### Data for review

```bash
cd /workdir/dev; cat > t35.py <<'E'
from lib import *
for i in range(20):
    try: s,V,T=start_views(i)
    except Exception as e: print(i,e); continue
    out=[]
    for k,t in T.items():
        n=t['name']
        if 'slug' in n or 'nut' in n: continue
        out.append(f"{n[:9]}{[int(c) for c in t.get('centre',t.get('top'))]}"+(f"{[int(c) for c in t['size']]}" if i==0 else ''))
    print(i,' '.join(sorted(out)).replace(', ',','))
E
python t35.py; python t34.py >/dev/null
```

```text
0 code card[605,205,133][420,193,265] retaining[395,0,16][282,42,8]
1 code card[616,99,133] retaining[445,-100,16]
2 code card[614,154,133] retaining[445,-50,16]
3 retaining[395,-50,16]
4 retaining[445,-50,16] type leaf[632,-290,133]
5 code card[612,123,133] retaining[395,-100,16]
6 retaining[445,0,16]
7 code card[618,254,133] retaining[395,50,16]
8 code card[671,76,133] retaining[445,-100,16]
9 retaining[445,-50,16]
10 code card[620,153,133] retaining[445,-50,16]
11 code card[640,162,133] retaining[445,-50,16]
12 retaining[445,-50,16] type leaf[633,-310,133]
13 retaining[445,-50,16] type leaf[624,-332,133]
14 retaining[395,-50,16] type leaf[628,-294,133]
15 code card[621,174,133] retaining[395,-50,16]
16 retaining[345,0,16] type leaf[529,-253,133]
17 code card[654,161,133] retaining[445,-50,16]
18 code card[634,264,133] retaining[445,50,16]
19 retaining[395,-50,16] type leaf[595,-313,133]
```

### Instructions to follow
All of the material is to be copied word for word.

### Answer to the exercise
```bash
cd /workdir/dev; cat > t35.py <<'E'
from lib import *
for i in range(20):
    try: s,V,T=start_views(i)
    except Exception as e: print(i,e); continue
    out=[]
    for k,t in T.items():
        n=t['name']
        if 'slug' in n or 'nut' in n: continue
        out.append(f"{n[:9]}{[int(c) for c in t.get('centre',t.get('top'))]}"+(f"{[int(c) for c in t['size']]}" if i==0 else ''))
    print(i,' '.join(sorted(out)).replace(', ',','))
E
python t35.py; python t34.py >/dev/null
```

```text
0 code card[605,205,133][420,193,265] retaining[395,0,16][282,42,8]
1 code card[616,99,133] retaining[445,-100,16]
2 code card[614,154,133] retaining[445,-50,16]
3 retaining[395,-50,16]
4 retaining[445,-50,16] type leaf[632,-290,133]
5 code card[612,123,133] retaining[395,-100,16]
6 retaining[445,0,16]
7 code card[618,254,133] retaining[395,50,16]
8 code card[671,76,133] retaining[445,-100,16]
9 retaining[445,-50,16]
10 code card[620,153,133] retaining[445,-50,16]
11 code card[640,162,133] retaining[445,-50,16]
12 retaining[445,-50,16] type leaf[633,-310,133]
13 retaining[445,-50,16] type leaf[624,-332,133]
14 retaining[395,-50,16] type leaf[628,-294,133]
15 code card[621,174,133] retaining[395,-50,16]
16 retaining[345,0,16] type leaf[529,-253,133]
17 code card[654,161,133] retaining[445,-50,16]
18 code card[634,264,133] retaining[445,50,16]
19 retaining[395,-50,16] type leaf[595,-313,133]
```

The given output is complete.